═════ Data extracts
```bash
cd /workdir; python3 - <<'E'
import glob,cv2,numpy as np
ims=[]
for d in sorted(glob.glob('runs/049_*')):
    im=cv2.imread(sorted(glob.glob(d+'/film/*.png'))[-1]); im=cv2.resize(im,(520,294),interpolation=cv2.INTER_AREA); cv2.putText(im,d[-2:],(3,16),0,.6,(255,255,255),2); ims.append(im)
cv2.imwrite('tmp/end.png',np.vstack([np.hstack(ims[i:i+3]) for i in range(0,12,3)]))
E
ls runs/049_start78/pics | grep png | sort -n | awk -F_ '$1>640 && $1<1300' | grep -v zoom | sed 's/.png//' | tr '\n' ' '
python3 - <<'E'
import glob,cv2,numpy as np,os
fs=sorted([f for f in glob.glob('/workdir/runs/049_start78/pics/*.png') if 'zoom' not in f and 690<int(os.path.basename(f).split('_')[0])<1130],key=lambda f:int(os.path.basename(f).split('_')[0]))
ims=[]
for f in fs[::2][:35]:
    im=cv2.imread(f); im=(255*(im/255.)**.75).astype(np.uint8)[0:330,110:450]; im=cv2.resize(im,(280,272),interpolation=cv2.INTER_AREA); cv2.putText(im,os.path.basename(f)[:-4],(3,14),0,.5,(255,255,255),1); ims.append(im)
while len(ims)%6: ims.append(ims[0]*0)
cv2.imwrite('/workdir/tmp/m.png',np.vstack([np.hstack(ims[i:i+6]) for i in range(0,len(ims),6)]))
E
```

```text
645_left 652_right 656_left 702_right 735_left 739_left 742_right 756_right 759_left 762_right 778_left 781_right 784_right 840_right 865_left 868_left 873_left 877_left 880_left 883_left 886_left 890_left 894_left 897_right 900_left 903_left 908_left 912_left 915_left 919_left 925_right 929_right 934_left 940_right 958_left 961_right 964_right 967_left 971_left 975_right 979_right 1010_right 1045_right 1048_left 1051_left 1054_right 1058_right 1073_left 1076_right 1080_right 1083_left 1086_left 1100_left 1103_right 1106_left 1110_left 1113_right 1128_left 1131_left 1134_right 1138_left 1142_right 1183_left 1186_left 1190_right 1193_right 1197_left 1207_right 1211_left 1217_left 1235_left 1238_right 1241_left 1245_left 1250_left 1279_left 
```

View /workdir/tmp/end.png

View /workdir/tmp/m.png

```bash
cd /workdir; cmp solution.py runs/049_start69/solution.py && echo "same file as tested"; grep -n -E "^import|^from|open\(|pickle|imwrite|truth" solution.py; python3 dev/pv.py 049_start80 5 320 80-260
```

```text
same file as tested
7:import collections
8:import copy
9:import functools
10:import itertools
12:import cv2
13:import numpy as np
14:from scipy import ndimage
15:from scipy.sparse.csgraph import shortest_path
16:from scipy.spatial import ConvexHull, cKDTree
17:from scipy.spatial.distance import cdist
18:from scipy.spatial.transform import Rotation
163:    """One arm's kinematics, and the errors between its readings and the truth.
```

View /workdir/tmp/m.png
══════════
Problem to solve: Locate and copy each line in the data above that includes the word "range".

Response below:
cv2.imwrite('tmp/end.png',np.vstack([np.hstack(ims[i:i+3]) for i in range(0,12,3)]))
cv2.imwrite('/workdir/tmp/m.png',np.vstack([np.hstack(ims[i:i+6]) for i in range(0,len(ims),6)]))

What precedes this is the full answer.